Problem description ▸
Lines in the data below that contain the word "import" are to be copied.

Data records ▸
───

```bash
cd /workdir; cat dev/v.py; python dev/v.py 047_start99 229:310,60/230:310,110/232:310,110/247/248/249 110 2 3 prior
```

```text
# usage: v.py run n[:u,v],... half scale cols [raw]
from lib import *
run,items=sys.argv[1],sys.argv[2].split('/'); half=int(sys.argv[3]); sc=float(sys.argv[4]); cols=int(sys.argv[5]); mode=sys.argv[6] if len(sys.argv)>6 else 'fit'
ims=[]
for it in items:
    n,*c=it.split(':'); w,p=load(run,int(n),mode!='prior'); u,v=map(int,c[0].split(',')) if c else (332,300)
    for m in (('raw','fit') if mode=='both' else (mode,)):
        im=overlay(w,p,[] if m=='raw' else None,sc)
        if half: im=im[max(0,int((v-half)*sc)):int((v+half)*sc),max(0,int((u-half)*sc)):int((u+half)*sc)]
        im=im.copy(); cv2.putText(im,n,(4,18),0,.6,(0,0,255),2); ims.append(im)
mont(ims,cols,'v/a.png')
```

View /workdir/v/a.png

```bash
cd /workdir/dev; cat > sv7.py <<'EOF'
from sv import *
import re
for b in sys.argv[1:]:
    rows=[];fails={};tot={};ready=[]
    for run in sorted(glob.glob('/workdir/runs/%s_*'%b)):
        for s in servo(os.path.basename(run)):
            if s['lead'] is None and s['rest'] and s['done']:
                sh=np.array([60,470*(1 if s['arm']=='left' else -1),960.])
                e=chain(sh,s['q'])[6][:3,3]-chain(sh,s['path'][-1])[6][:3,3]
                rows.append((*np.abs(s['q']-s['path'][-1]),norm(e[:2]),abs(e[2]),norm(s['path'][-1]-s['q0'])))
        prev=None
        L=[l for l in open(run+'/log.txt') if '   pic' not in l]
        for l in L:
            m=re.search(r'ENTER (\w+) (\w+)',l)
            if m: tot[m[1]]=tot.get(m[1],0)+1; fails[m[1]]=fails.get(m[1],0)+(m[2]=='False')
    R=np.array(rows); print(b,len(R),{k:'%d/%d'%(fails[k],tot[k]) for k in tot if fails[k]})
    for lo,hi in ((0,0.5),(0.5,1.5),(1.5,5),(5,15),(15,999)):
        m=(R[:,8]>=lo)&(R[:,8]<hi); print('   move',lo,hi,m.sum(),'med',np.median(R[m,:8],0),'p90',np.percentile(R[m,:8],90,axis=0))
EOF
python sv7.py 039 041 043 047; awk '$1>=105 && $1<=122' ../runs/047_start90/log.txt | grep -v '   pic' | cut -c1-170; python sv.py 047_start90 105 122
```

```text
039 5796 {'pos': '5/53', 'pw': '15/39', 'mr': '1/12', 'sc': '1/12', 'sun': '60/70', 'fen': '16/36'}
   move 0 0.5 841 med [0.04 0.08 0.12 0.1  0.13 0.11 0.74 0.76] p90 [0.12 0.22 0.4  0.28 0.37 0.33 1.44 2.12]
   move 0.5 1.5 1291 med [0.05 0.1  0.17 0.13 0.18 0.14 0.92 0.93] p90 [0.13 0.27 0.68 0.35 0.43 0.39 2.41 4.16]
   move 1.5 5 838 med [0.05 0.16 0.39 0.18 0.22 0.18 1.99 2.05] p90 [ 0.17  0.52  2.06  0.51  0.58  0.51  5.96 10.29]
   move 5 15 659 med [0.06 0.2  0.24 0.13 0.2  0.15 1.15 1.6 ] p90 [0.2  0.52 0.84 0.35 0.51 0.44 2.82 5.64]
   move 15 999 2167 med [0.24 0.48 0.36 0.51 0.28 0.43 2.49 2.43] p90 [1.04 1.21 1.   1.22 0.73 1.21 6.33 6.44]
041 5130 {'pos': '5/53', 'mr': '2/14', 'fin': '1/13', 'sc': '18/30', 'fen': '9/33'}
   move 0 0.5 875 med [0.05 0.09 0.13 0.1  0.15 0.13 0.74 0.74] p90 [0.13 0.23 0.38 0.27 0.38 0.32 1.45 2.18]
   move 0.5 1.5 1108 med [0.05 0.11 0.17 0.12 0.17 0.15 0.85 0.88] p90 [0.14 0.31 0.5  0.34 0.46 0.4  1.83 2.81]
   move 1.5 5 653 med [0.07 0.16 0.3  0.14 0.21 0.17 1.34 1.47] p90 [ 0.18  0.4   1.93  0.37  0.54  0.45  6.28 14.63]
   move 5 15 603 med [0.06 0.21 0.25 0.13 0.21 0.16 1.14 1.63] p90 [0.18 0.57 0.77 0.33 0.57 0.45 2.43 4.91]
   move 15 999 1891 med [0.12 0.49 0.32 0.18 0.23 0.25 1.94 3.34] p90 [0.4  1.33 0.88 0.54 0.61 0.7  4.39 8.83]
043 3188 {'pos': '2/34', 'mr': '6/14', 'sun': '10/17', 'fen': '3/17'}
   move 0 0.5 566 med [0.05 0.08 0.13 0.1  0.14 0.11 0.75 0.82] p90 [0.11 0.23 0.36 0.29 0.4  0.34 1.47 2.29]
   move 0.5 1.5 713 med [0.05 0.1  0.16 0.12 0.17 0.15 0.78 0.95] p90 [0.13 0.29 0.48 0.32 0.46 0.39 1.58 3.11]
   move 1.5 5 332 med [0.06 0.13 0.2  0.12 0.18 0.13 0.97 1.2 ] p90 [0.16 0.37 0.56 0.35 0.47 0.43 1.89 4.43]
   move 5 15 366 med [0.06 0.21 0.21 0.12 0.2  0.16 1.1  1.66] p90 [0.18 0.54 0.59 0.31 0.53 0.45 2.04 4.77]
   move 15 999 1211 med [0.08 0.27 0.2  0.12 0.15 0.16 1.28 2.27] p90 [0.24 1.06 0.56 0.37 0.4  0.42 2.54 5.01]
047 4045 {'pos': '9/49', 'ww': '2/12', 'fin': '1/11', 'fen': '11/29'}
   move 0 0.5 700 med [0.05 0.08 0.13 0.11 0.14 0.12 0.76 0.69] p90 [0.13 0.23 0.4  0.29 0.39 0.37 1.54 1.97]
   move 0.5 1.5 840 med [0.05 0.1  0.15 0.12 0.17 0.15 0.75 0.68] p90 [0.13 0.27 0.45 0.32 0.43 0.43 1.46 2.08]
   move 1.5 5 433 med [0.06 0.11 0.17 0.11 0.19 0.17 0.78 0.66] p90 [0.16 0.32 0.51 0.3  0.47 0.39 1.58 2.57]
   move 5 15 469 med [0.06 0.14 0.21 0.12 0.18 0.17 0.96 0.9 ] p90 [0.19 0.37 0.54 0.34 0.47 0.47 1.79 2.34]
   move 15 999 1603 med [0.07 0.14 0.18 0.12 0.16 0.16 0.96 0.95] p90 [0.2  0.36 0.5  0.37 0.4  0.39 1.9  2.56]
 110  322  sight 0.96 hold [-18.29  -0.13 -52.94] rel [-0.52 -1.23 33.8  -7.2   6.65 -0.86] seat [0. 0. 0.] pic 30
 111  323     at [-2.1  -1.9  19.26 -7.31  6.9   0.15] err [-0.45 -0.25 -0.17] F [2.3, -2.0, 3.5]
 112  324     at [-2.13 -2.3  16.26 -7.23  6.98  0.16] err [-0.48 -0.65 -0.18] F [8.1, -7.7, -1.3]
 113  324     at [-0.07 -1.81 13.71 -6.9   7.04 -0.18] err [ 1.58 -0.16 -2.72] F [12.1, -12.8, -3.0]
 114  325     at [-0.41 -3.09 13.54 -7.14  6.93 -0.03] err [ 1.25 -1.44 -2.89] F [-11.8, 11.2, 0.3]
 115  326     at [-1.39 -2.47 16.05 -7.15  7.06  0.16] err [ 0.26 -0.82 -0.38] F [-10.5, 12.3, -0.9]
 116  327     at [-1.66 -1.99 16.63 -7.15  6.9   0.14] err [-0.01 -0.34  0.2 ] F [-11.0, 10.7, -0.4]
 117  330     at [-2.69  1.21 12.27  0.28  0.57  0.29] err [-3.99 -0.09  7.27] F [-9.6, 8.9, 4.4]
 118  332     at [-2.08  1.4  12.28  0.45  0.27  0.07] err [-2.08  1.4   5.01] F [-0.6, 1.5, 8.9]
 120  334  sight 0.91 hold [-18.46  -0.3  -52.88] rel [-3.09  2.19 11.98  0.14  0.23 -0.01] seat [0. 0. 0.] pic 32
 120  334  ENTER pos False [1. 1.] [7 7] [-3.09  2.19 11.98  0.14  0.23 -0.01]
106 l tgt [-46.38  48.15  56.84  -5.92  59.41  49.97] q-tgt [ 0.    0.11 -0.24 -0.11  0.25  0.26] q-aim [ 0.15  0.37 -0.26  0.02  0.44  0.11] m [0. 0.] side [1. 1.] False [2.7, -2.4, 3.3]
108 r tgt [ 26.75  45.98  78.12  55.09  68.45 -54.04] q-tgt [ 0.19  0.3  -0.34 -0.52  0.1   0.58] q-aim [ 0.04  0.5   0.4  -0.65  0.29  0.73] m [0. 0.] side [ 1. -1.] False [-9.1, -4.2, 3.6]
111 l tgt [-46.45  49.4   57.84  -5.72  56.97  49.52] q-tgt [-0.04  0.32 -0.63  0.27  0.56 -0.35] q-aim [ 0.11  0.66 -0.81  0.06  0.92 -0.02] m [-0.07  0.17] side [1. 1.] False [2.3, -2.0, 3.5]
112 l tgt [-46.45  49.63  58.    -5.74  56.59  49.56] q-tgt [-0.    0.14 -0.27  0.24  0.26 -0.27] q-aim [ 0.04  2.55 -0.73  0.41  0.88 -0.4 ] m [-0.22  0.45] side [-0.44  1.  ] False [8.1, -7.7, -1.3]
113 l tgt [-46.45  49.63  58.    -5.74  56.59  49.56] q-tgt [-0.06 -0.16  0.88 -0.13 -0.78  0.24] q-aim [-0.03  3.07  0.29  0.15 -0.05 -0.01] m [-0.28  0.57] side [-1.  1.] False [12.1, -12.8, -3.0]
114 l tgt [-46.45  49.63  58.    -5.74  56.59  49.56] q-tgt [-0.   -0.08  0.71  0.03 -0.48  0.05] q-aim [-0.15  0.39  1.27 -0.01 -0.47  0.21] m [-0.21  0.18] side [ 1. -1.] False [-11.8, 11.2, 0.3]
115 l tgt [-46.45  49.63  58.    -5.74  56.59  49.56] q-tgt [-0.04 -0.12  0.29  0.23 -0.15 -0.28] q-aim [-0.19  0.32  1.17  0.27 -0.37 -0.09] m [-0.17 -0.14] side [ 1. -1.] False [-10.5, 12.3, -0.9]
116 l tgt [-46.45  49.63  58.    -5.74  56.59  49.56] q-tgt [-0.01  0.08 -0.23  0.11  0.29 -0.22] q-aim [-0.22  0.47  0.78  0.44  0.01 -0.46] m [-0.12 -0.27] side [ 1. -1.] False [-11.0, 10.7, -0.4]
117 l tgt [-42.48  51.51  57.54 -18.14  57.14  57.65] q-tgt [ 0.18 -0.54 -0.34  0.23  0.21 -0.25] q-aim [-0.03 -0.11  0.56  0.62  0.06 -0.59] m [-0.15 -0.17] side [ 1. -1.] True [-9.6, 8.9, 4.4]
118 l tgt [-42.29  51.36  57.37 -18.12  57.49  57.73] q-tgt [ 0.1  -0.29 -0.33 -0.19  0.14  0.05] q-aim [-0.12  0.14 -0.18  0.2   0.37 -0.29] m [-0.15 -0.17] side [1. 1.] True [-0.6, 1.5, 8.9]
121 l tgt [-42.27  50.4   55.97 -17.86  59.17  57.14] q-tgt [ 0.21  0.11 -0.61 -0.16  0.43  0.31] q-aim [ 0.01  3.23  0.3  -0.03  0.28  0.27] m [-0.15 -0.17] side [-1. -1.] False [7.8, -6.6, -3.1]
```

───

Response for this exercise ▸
from lib import *
from sv import *
import re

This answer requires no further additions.